Le bénéfice de l’ANI télétravail serait-il un luxe réservé aux professions tertiaires ? Dans le bâtiment ou le nettoyage, on ne se sent pas vraiment concerné. « Structurellement, nos entreprises sont marginalement impactées par le télétravail qui ne concerne que leur personnel administratif », témoigne Philippe Jouanny, le président de la Fédération des entreprises de propreté (FEP). Dans le transport routier, aussi, on imagine mal une déclinaison de l’accord étant donné la nature des activités qui nécessitent non seulement du monde sur les routes, mais également dans les entrepôts logistiques, y compris au niveau de l’encadrement. « À part sur certains points très spécifiques comme la prise en charge des frais, je ne vois pas sur quel genre de négociations pourraient s’engager nos entreprises », admet Erwan Poumeroulie, directeur des affaires sociales de la FNTR.
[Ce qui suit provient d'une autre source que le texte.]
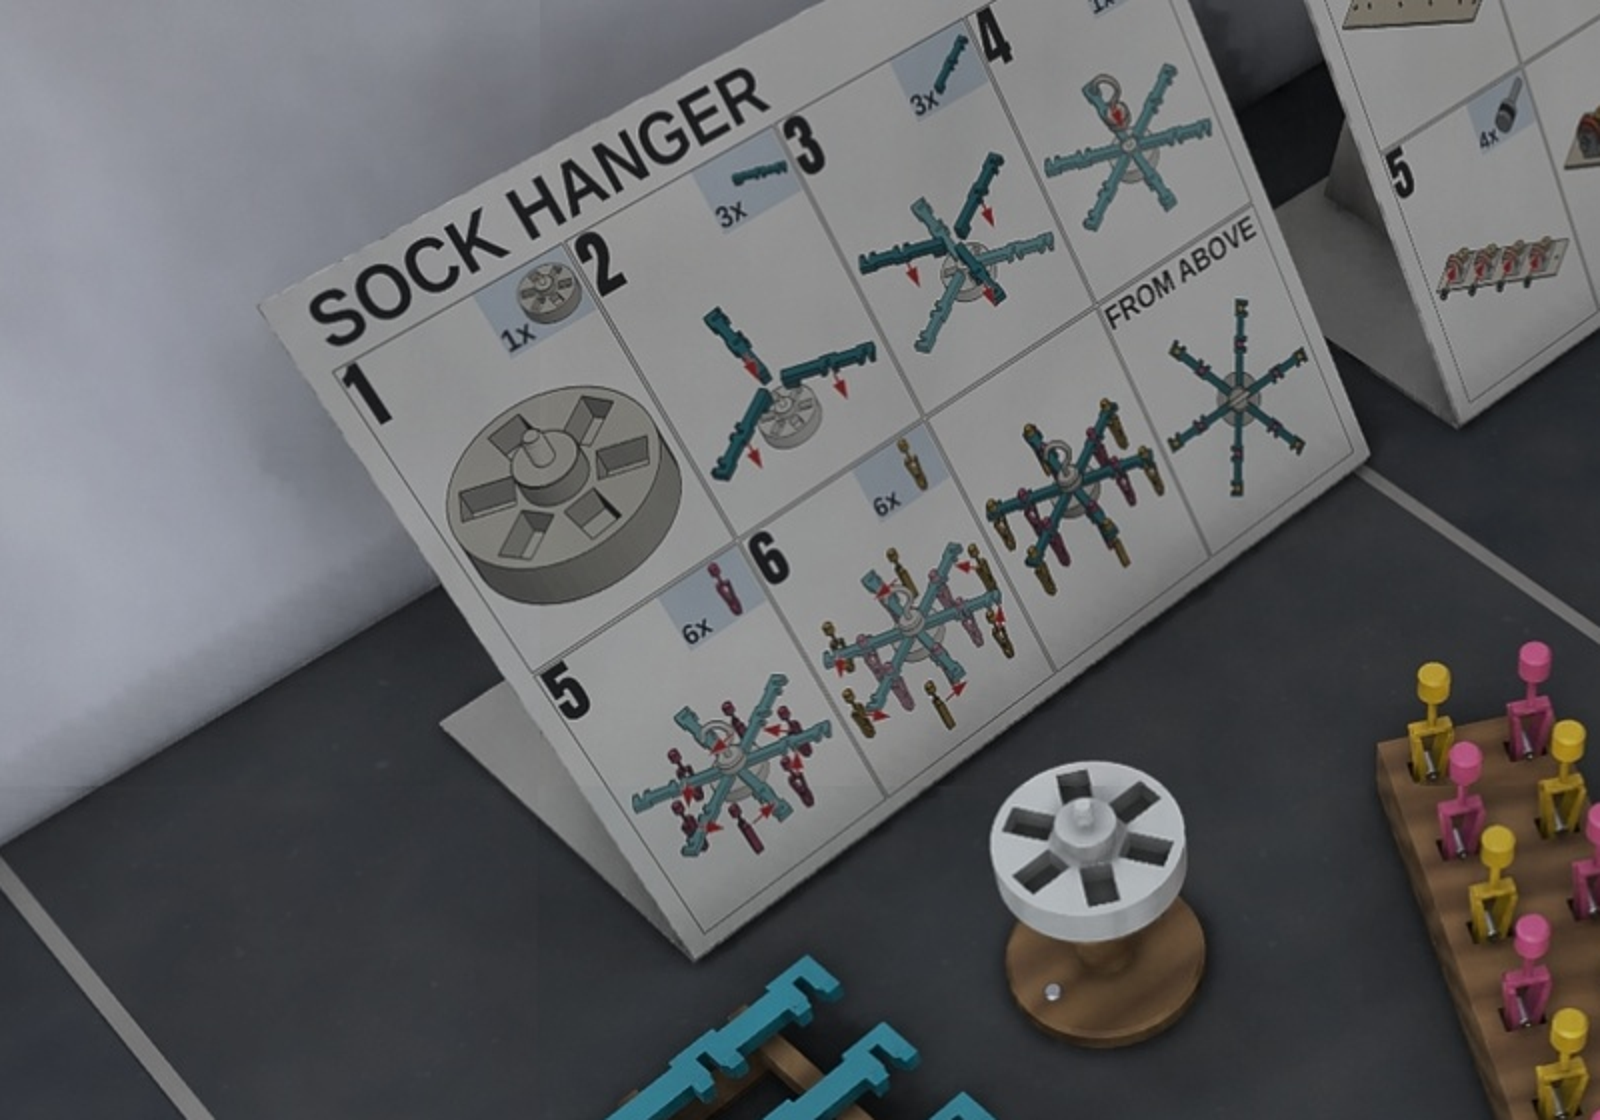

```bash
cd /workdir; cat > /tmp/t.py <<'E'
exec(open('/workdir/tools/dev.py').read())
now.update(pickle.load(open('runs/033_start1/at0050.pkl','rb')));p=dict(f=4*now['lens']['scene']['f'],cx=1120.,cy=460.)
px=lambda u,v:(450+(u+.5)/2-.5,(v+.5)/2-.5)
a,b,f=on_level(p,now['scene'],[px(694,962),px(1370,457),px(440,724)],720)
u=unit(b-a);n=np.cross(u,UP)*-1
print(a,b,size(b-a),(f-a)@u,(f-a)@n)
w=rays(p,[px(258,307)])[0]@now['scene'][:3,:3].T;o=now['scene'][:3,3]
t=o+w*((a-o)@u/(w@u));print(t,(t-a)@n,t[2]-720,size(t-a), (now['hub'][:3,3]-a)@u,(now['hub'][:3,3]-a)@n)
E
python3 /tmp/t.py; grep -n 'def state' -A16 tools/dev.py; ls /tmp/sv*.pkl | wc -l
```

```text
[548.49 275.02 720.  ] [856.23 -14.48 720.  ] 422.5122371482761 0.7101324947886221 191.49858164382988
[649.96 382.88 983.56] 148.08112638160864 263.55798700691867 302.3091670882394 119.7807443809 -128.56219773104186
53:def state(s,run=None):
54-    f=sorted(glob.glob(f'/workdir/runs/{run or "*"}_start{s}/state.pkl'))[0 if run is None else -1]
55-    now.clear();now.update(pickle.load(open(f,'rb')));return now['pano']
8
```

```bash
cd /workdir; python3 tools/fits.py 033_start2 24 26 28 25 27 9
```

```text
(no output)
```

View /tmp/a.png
« L’Observatoire français des conjonctures économiques ne recense que 33 % de postes télétravaillables en France », note Frédéric Guzy. « Le préambule de l’ANI rappelle d’ailleurs que tous les emplois ne sont pas éligibles au télétravail. Mais la question qui se pose reste : que proposer aux autres ? », s’interroge le directeur général d’Entreprise &Personnel. Et parmi les « autres » collaborateurs, on trouve les « salariés de deuxième ligne » révélés au moment du second confinement dont l’activité ne peut ni être télétravaillée, ni remplacée par le chômage partiel du fait de sa nature indispensable. Lors de la négociation, la CGT et la CFTC avaient porté sur la table la possibilité de « compensations » (sous forme de primes ou de points pénibilité) pour ces salariés spécifiques, mais l’idée n’a pas été retenue, laissant à une mission paritaire désignée par le ministère du Travail imaginer des scénarios de revalorisation de ces métiers.
Dans d’autres branches, c’est le risque juridique qui inquiète. L’ANI de novembre 2020 a ainsi supprimé et remplacé deux paragraphes de celui de 2005 (les points 2 et 3), mais sans pousser le toilettage jusqu’au bout et suscitant dès lors des situations potentiellement paradoxales… et problématiques pour les employeurs. « En cas de situation exceptionnelle, l’employeur conserve le droit de décréter le télétravail pour tous ses salariés. Sauf que dans le même temps, l’accord conserve le principe du double volontariat (salarié et employeur)… tout en précisant, ce qui d’ailleurs est la loi, qu’un salarié réticent ne peut être licencié pour refus du télétravail ! Que se passe-t-il si le cas se présente ? », se demande Joseph Tayefeh, délégué général de Plastalliance, une fédération de la plasturgie. Autres interrogations concernant l’obligation pour l’employeur de préserver la santé physique et psychique de ses salariés en travail à distance. « Cette obligation s’étend-elle aux cas des accidents et risques de la vie quotidienne lorsque l’activité est totalement effectuée à distance ? », questionne Frédéric Guzy. Bref : à cette heure, des clarifications sont encore attendues.